Gauguin, le sauvage cataloguéLa nouvelle édition du catalogue raisonné de l'artiste, publié par le Wildenstein Institute, s'ouvre avec la période 1873-1888. Du port de Grenelle à la petite maison jaune…
Gauguin n’arrive plus à quitter le devant de la scène… Un jour, on annonce qu’il a coupé l’oreille de Van Gogh. Le lendemain, on découvre dans les réserves d’Amsterdam l’unique portrait que le Hollandais aurait peint de lui. Aujourd’hui, on vend l’un de ses bois gravés, déjà préempté par l’Etat français. Demain, c’est au tour d’un meuble, dont l’estimation se mesure en millions de francs. En attendant le déluge des expositions de 2003, pour le centenaire de sa mort, où en est-on réllemment, au-delà de l’anecdotique et du scandaleux, sur la connaissance de son œuvre ? Un ouvrage, peaufiné sur une durée qui en fait un cas d’école dans la frénésie éditoriale actuelle, est là pour répondre. Daniel Wildenstein est mort le jour de la mise en vente de ce nouveau catalogue raisonné. Coïcidence ou destin à la Molière, qui s’éteint sur scène ? Le collectionneur, galeriste et amateur d’art a en effet fait de la publication de catalogues raisonnés la principale raison d’être de sa fondation.
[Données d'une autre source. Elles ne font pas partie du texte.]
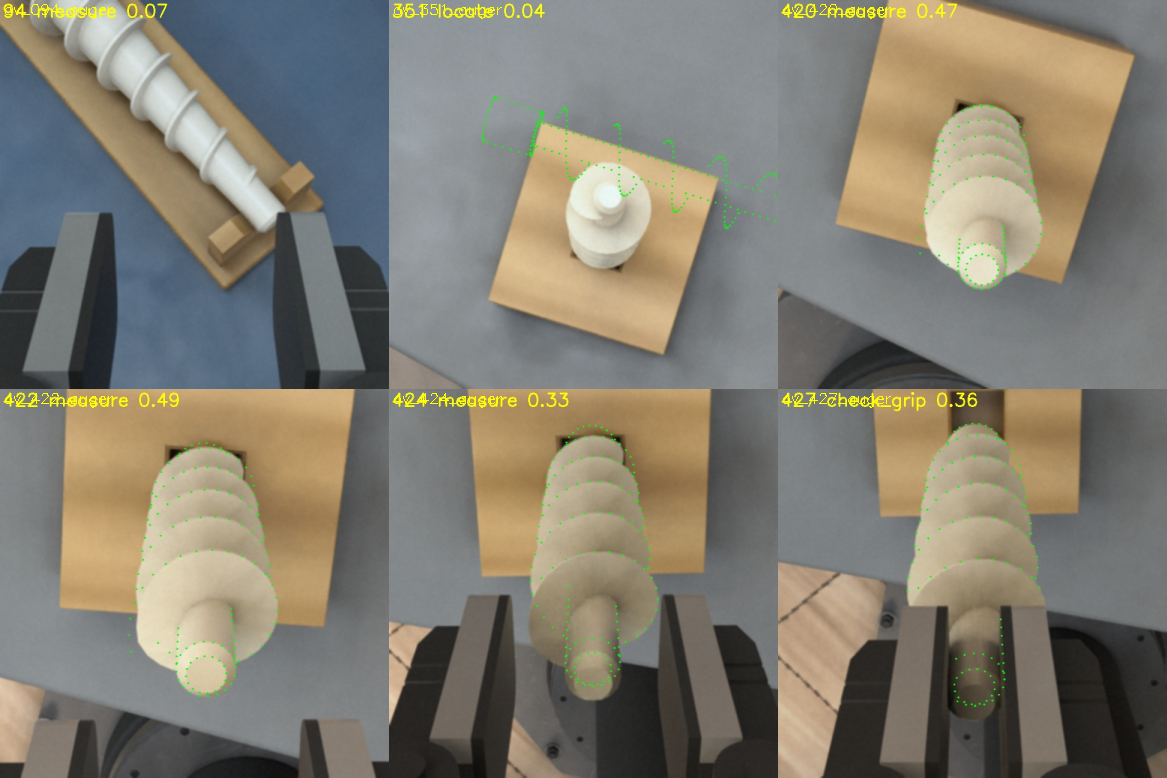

On se souvient notamment du Géricault de Germain Bazin, des Manet et Monet de Wildenstein lui-même et l’on attend avec impatience, entre autres, un Marquet pour mars 2002.
Ce «Gauguin» met à jour la précédente édition de 1964. Sans urgence : les deux volumes publiés ne couvrent que les années 1873-1888. Cette dernière date est bien sûr une charnière : deux ans après Pont-Aven, c’est l’expérience arlésienne, le contact avec la lumière du Midi, le refus de certaines conventions de perspective : à bas la profondeur ! Au total, de la jeunesse à la fin de l’innocence, ce sont 15 ans et 330 peintures : un corpus, somme toute modeste, de 20 œuvres par an. Chacune est décrite, commentée, accompagnée d’une bibliographie spécifique, d’un historique des expositions et des transferts de propriété. Le genre du catalogue raisonné, que l’on imagine volontiers austère, illustré en noir et blanc, sans paragraphes – pour décontenancer le néophyte – a pris un coup de jeune. L’iconographie, abondante, ne selimite pas aux tableaux. Un plan aide à visualiser la petite maison au 8 de la rue Carcel, à Paris, occupée au début des années 1880. Pour Le port de Bordeaux (1886), un cliché récent permet de comparer la topographie des lieux. Accompagnant les portraits de ses enfants – Aline ou Clovis, tous deux morts avant leur père – des photographies anciennes en restituent les traits. Le texte est animé par de nombreux encadrés thématiques : la technique de rendu du feuillage, le choix des rouges, le mystère du monogramme «P Go». L’année 1888 se clôt sur Autoportrait, Arles. On attend pour les prochaines années deux ou trois volumes sur les peintures (1888-1903 ) puis autant, peut-être, sur l’œuvre gravée et les sculptures. Gauguin ? Un univers.